Cost–Effectiveness of Angiotensin-converting Enzyme Inhibitors in Nondiabetic Advanced Renal Disease

Charles Christian Adarkwah; Afschin Gandjour


Expert Rev Pharmacoeconomics Outcomes Res. 2011;11(2):215-223. 

In This Article

Abstract and Introduction


Background: National and international clinical guidelines do not consistently recommend treating nondiabetic proteinuric patients with advanced renal disease with an angiotensin-converting enzyme (ACE) inhibitor.
Objective: To determine the cost–effectiveness of ACE inhibitor therapy in nondiabetic proteinuric patients with advanced renal disease in Germany.
Methods: Two strategies were compared: treating patients with advanced renal disease with an ACE inhibitor and no ACE inhibitor treatment. A lifetime Markov decision model was developed using published data on costs and health outcomes and simulated the progression of renal disease with costs and benefits discounted at 3%. A statutory health insurance perspective was adopted.
Results: In the base-case analysis, ACE inhibitor treatment is associated with lower costs and higher benefit and therefore dominates the no-treatment strategy. A probabilistic sensitivity analysis demonstrates that the probability of savings is 80%.
Conclusion: ACE inhibitor treatment for nondiabetic patients with advanced renal disease is highly cost effective.


End-stage renal disease (ESRD) is defined by the need for long-term dialysis or renal transplantation.[1] It is a final outcome of advanced renal disease, which is defined as a serum creatinine level of ≥3.0 mg/dl. The prevalence of ESRD has increased progressively in the few past decades in the developed world.[2] In Germany, for example, more than 90,000 patients currently receive renal replacement therapy.[2] The economic burden is considerable – in Germany, the cost of ESRD treatment is approximately €45,000 per patient per year.[3]

Angiotensin-converting enzyme (ACE) inhibitors slow down the progression from mild-to-moderate chronic kidney disease (CKD; with a serum creatinine level of 1.5–3.0 mg/dl) to ESRD in nondiabetic patients with hypertension.[4–6] ACE inhibitors have also proved to be cost effective in this patient population. In the USA, for example, benazepril treatment improves health and lowers costs, as modeled over a 7-year period.[7]

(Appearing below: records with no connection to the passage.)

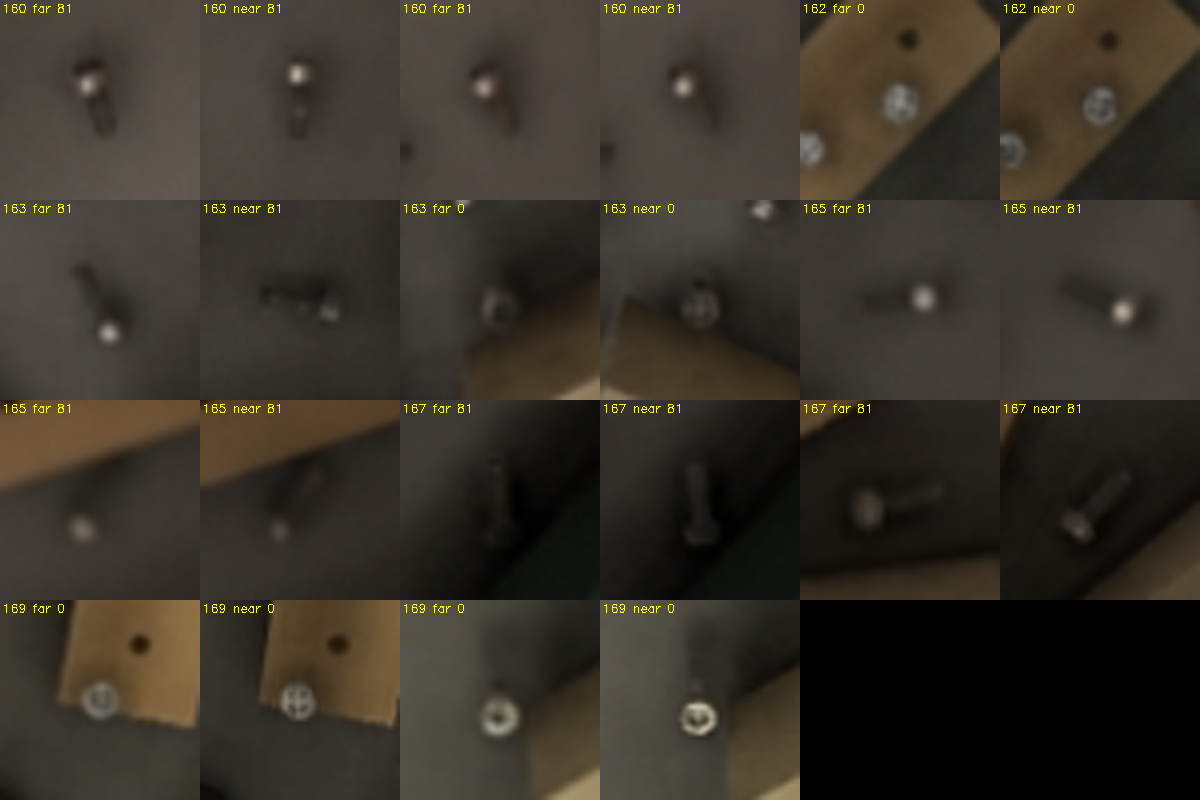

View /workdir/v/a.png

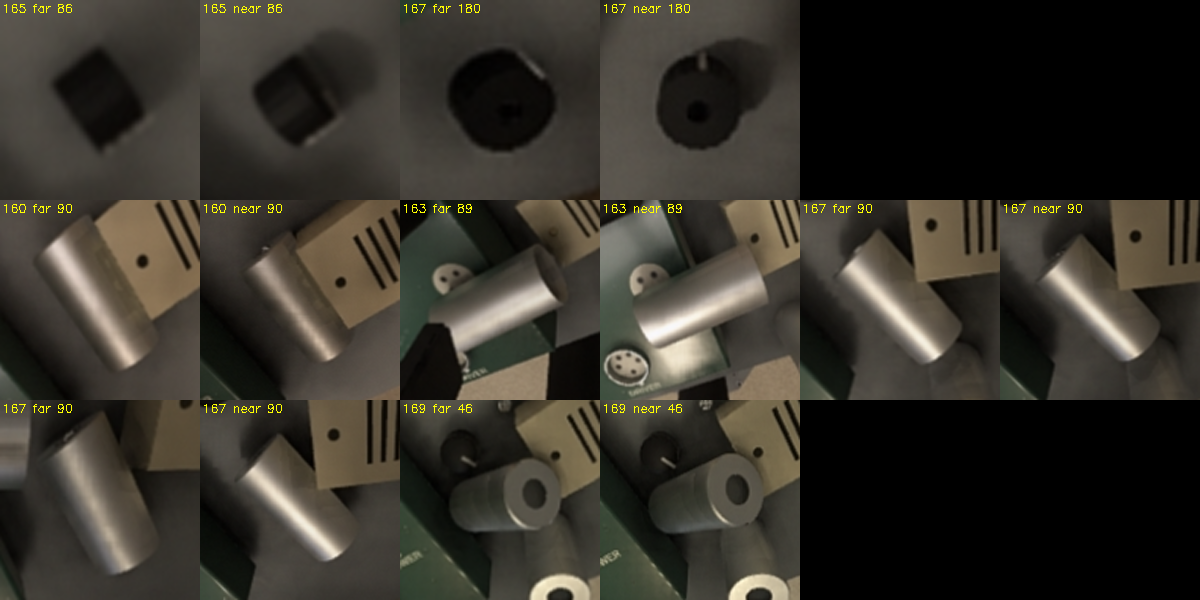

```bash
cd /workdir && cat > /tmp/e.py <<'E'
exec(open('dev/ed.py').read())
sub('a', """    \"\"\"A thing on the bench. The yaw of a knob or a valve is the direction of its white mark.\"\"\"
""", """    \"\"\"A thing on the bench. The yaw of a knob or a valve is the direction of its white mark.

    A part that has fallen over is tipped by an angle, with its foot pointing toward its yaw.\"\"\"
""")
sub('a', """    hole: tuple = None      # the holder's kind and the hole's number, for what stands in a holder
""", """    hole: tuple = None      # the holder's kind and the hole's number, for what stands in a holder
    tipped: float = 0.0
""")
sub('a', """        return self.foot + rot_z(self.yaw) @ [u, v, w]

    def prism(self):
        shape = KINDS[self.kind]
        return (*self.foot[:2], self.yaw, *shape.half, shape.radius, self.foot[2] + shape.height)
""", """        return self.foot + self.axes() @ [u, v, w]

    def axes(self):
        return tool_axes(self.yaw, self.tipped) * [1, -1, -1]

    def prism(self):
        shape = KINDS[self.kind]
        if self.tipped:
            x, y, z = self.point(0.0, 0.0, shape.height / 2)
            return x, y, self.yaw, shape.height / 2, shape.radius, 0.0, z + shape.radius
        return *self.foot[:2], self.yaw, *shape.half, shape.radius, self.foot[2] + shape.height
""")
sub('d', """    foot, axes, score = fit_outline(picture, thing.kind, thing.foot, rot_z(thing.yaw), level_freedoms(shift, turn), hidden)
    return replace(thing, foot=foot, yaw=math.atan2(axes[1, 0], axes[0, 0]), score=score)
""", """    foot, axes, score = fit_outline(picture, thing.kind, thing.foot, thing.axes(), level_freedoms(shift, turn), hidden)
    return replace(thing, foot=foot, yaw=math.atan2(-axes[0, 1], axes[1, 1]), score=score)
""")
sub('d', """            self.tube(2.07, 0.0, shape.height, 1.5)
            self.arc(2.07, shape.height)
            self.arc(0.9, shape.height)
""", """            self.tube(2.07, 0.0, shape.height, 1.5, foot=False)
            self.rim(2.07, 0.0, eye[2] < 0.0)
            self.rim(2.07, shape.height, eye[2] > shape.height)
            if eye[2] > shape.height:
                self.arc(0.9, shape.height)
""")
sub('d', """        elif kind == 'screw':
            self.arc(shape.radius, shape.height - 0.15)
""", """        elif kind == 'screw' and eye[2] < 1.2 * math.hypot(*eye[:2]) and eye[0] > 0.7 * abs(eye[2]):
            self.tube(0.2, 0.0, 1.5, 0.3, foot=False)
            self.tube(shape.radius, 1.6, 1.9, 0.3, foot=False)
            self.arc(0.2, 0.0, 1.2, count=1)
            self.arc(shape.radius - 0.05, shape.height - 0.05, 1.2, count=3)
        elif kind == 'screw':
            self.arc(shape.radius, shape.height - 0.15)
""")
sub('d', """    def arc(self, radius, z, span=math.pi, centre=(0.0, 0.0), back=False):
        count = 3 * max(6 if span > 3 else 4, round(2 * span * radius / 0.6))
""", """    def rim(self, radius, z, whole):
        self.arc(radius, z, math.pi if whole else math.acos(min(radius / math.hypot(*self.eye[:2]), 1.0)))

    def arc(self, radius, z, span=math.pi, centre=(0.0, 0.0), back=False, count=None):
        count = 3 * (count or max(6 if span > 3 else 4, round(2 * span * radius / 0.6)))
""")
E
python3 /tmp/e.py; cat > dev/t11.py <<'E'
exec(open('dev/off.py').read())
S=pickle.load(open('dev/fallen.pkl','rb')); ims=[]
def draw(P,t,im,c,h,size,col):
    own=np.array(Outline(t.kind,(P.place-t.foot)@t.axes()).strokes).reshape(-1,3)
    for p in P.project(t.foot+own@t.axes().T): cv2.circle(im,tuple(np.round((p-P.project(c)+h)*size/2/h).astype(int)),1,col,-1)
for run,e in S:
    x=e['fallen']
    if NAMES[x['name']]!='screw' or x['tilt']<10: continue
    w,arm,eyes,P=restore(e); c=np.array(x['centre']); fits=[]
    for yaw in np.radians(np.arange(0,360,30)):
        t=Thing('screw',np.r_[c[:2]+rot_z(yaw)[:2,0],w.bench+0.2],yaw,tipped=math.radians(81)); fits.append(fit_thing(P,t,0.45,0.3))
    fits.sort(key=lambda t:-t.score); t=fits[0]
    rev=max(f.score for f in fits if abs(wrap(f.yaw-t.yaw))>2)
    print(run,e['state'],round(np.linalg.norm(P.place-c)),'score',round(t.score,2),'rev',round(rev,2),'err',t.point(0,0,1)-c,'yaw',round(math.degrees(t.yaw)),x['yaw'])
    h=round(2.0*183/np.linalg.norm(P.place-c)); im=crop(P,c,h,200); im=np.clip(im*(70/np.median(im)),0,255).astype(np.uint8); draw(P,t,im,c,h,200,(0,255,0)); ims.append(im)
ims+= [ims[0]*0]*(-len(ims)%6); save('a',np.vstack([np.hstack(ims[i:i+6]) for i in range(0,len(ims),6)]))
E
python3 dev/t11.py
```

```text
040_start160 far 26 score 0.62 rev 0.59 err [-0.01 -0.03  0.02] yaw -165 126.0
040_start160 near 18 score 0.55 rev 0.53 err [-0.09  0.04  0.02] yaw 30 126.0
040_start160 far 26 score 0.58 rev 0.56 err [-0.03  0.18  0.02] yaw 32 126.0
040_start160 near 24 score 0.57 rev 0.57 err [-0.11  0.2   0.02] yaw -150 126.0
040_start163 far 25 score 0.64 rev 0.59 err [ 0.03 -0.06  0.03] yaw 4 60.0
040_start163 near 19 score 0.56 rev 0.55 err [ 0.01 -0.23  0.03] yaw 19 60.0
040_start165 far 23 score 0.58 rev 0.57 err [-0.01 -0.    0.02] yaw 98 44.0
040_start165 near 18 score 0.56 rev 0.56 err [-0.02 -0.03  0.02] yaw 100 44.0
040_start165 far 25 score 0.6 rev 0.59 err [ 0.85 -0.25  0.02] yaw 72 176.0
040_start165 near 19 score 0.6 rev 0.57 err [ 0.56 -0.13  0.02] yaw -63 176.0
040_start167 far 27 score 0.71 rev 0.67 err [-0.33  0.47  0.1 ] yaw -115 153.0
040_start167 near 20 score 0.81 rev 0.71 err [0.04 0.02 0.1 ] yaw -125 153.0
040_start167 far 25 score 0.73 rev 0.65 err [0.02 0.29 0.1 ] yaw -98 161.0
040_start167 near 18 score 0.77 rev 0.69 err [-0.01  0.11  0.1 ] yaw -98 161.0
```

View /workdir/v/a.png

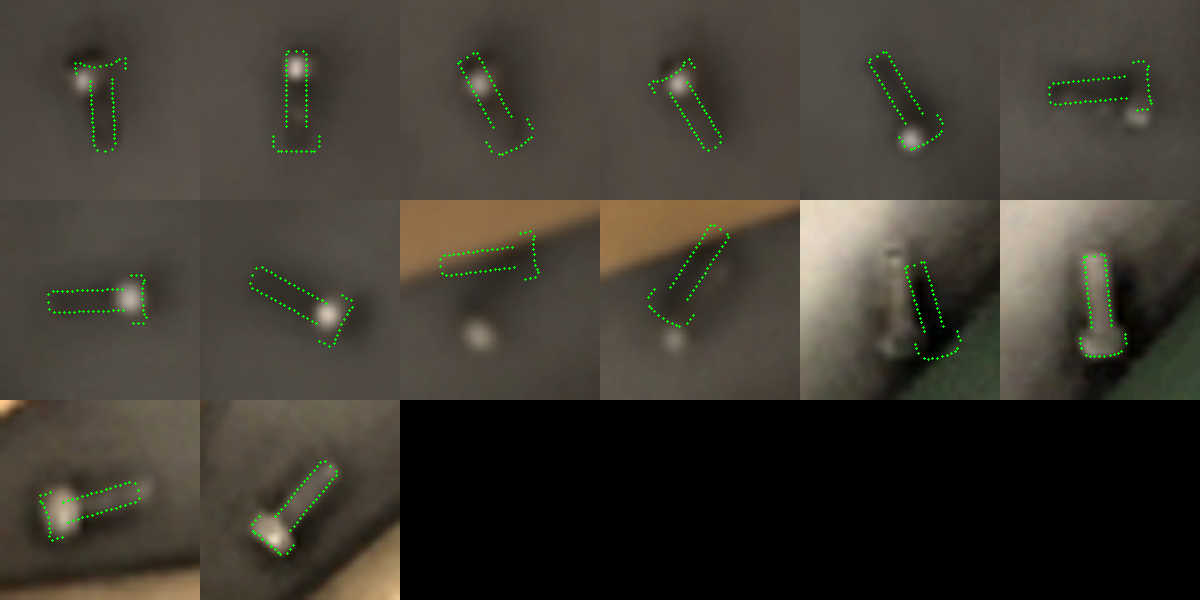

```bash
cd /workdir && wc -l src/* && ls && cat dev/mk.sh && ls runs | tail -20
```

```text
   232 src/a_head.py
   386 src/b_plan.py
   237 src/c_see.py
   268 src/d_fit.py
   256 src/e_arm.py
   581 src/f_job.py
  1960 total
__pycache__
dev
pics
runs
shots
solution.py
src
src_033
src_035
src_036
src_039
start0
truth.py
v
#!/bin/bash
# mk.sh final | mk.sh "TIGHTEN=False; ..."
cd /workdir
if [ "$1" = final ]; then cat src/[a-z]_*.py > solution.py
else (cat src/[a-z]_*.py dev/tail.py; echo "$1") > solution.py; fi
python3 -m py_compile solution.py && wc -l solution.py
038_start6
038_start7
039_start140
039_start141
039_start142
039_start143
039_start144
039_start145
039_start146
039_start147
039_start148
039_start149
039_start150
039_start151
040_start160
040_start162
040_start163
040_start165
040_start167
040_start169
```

In patients with advanced renal disease (serum creatinine levels of ≥3.0 mg/dl), physicians may be reluctant to use ACE inhibitors owing to concerns that potassium levels or serum creatinine will rise.[8,9] Side effects and risks of ACE inhibitor therapy are well described in patients with chronic renal disease. These risks include cough, hyperkalemia, mild reduction in glomerular filtration rate in patients with parenchymal renal disease and acute renal failure in patients with bilateral renal artery stenosis or volume depletion.[10–13] A placebo-controlled randomized controlled trial (RCT) by Hou et al. demonstrated that ACE inhibitors can be used safely in this patient population;[1] in the 8-week run-in period, only four out of 281 patients with a serum creatinine above level 3 mg/ml had to be excluded because of hyperkalemia. Of the 224 patients who underwent randomization, the incidence of hyperkalemia was similar among patients who received an ACE inhibitor and those who received placebo.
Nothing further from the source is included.